然后许达看见了林晚。
她穿着一件黑色的羊绒大衣,手里拎着一个纸袋,正在跟一个服务员说话。化了淡妆,看起来比之前瘦了一点。
许达的脚步停住了。
林晚也看见了他。
许达想走过去,但他的脚动不了。
沈若棠站在他旁边,也看见了林晚。
“她怎么在这里?你要不要过去打个招呼?”
“不用。”
许达转过身,背对着那家店。
他不能过去。
过去了,说什么?说“我陪沈若棠来选礼服”?说“我们下个月订婚”?无论说什么,都是自取其辱。
沈若棠看着他局促不安的模样,忽然笑了。
“你还在乎她。”
“跟你没关系。”
“你是我未婚夫,怎么就跟我没关系了?”
“沈若棠,我们不是‘在一起’。我们在演戏。你演你的,我演我的。演完了,各走各的。请你有点边界感!”许达不耐烦地说。
沈若棠的笑容消失了,手里还拿着那件红色的敬酒服。
“你就不能——假装喜欢我一天吗?”
“不能。我已经认下你肚子里的孩子了,你还想怎么样?你们沈家能不能不要得寸进尺?”许达有些恼怒。
沈若棠的眼眶红了。
这时候,林晚从对面走了出来,手里多了一个纸袋。
她看见许达和沈若棠站在走廊中间,脚步顿了一下。
沈若棠看见林晚,忽然把手里的红色敬酒服举起来,对着灯光看了看。
“衍之,我觉得这件好看。
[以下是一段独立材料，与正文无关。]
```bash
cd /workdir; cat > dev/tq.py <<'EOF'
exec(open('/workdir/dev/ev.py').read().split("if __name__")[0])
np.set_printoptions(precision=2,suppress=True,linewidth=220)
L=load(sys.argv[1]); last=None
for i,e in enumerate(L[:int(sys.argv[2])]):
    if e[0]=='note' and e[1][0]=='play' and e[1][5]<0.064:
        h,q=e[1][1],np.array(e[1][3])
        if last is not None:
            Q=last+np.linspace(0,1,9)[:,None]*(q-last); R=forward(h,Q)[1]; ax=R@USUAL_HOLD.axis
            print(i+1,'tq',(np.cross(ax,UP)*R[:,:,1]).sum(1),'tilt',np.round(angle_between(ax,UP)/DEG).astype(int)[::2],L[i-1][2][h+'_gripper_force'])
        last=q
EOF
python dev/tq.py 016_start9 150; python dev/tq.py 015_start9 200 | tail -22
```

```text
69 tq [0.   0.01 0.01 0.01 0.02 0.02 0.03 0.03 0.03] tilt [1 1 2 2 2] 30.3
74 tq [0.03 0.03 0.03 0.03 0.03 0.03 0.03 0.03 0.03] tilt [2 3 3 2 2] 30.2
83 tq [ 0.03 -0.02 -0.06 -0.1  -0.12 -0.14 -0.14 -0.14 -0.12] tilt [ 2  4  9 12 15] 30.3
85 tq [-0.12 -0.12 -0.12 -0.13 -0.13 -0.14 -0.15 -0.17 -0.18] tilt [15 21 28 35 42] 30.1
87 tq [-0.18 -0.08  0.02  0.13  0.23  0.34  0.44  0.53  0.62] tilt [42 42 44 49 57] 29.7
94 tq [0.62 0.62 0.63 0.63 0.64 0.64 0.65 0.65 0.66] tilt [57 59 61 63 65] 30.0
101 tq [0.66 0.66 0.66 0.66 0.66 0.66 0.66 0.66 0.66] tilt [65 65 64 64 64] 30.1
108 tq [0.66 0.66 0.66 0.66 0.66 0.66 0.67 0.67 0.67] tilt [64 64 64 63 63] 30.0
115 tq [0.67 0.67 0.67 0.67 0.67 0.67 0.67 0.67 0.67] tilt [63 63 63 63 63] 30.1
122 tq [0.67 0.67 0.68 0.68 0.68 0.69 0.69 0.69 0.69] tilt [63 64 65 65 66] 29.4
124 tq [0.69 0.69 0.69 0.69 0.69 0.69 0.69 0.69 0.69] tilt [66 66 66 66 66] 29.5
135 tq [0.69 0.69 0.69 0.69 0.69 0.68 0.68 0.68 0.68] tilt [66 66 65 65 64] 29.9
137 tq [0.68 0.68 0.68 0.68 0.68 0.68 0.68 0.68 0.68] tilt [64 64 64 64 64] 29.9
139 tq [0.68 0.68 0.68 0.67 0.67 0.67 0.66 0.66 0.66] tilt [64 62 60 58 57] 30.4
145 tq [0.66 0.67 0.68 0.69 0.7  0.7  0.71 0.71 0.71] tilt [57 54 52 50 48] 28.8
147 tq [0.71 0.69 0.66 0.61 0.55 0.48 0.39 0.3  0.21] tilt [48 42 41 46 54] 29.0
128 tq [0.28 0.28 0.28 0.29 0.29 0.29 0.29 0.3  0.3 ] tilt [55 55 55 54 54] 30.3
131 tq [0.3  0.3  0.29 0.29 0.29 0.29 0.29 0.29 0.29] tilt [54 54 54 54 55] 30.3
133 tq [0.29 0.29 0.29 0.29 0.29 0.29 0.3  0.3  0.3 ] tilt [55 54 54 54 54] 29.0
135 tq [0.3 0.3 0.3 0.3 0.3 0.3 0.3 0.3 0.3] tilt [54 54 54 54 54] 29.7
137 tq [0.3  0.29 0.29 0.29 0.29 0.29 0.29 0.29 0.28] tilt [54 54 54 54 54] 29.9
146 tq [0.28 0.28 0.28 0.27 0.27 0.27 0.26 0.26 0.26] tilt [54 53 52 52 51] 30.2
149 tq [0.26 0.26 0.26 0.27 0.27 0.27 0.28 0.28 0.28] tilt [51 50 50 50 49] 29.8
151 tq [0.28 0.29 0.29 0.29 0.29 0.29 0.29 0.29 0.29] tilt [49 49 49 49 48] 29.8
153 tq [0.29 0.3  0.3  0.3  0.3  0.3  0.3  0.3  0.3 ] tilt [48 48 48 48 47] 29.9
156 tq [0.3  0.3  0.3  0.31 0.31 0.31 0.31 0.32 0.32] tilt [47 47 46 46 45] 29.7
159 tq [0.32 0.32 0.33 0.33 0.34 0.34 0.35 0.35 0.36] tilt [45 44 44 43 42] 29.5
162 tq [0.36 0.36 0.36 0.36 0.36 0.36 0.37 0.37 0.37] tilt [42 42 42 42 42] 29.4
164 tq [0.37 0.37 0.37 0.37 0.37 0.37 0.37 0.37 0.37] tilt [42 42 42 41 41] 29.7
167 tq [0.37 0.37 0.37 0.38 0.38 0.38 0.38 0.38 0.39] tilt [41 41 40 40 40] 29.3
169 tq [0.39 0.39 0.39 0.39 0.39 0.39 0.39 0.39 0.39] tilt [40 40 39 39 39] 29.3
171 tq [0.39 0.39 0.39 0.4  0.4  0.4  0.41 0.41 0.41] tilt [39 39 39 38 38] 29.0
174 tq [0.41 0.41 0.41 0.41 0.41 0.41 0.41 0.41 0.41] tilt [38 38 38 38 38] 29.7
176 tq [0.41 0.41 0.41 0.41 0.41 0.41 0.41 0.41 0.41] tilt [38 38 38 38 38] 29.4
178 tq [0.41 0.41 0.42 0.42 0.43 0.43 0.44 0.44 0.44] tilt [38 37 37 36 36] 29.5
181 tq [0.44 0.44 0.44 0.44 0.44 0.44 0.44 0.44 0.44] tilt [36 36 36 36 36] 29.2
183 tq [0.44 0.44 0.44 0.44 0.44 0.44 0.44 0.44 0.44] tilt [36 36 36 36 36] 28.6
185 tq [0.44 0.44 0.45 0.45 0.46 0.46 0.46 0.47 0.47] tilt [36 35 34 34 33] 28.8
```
订婚那天我就穿这件了。”
她的声音很大,大到整条走廊都能听见。几个路过的顾客转过头来看了一眼。
林晚的脚步没有停,从他们身边走过。
她走过许达身边的时候,许达闻到了她身上洗衣液的味道。
他闭上了眼睛。等他再睁开的时候,林晚已经走远了。
***
沈若棠不知道自己为什么要在林晚面前演那一出。
也许是因为不甘心。也许是因为嫉妒。也许是因为她恨许达心里只有林晚,而自己什么都得不到。
她跟在林晚后面。
“林晚,等等。”沈若棠叫了一声。
林晚转过头,看着她。
“你来挑礼服?要参加什么宴会?”沈若棠热情地上前挽住林晚的胳膊。